First, I generate a map by using a Depth First algorithm. Mapping out the corridors and walls and storing it as high-level data.

The maze data generated before adding the visuals. The coloring is from an existing system created to detect “islands” which was not made to work for mazes.

I then do a second pass using that data to determine more specific features, such as how it should look, where the start and end should be, and what brush it should use to generate the final look.

Then I generate the visuals, determining what brush to use and its orientation so I can place the correct 3d model. I can also add variation at this point based on the desired frequency, which is how I’m adding the pits and the turns with bushes.

The tileset brush which let’s you control what prefab to generate and possible variations.

Once it’s done all that, I then generate pathfinding data which I can then use for AI.

The blue paths are the generated Navigation Meshes.

One of the greatest additions to Unity in recent years that makes authoring procedural brushes easier, has been Nested Prefabs.

In older versions of Unity, if you constructed a new prefab out of other prefabs, the other prefabs would become “baked” into the new prefab. So if you needed a specific object, like a bush or something, that was shared across multiple prefabs. You had to go into each prefab that used it and manually modify that bush. It was tedious and not very fun.

But with Nested Prefabs, you can create a prefab of a bush, and nest it inside another prefab. So if I make changes or add features to the bush, all other prefabs that have a nested version, are updated too. Very useful, and without the tedium.
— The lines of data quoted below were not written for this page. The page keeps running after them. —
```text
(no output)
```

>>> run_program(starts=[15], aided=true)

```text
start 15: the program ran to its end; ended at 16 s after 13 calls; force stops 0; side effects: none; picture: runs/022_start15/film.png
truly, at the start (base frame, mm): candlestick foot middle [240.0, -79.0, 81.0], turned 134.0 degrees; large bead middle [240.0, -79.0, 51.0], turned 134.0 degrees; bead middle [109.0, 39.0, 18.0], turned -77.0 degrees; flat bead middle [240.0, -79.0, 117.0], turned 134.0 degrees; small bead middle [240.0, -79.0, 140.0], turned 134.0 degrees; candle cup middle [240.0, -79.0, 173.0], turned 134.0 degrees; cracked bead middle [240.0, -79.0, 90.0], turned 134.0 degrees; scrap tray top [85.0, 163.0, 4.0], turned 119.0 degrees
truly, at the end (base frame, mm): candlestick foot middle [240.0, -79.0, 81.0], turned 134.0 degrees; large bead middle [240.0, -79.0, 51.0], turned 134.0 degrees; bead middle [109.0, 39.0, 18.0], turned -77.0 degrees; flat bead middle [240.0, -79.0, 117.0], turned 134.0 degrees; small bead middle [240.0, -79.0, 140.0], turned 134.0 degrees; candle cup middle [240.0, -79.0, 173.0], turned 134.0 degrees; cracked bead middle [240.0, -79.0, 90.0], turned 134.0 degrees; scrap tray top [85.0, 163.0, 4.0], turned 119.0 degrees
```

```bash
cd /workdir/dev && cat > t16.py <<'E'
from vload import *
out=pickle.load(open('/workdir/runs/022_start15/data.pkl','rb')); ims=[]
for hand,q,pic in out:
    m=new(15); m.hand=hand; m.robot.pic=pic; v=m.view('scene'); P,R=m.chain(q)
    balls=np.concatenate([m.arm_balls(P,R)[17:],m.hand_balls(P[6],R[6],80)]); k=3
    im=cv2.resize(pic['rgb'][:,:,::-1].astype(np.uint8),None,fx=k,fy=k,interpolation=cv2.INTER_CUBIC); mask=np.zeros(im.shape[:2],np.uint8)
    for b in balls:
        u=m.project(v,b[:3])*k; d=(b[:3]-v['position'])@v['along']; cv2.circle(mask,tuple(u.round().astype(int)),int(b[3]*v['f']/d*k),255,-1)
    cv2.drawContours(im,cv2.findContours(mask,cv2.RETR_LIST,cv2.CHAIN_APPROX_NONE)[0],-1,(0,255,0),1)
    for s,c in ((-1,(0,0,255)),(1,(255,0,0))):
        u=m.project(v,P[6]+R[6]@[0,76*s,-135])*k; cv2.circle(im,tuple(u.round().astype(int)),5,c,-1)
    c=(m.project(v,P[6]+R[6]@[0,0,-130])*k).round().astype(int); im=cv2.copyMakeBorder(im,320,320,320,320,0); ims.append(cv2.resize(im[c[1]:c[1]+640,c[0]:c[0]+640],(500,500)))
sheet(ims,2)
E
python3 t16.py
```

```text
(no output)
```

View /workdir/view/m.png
So far it’s good enough and should give me enough to play with while coming up with a better shader to start learning more about Unity’s Scriptable Rendering Pipeline.

It’s very easy to learn something, but without some kind of project or game to use it on, it can be difficult to apply what you learn to larger systems, especially when you don’t know how it should work entirely.

You have to start somewhere.

Everything is very flat, but that should change once I start adding lighting support again and working out how to control the rendering pipeline in Unity.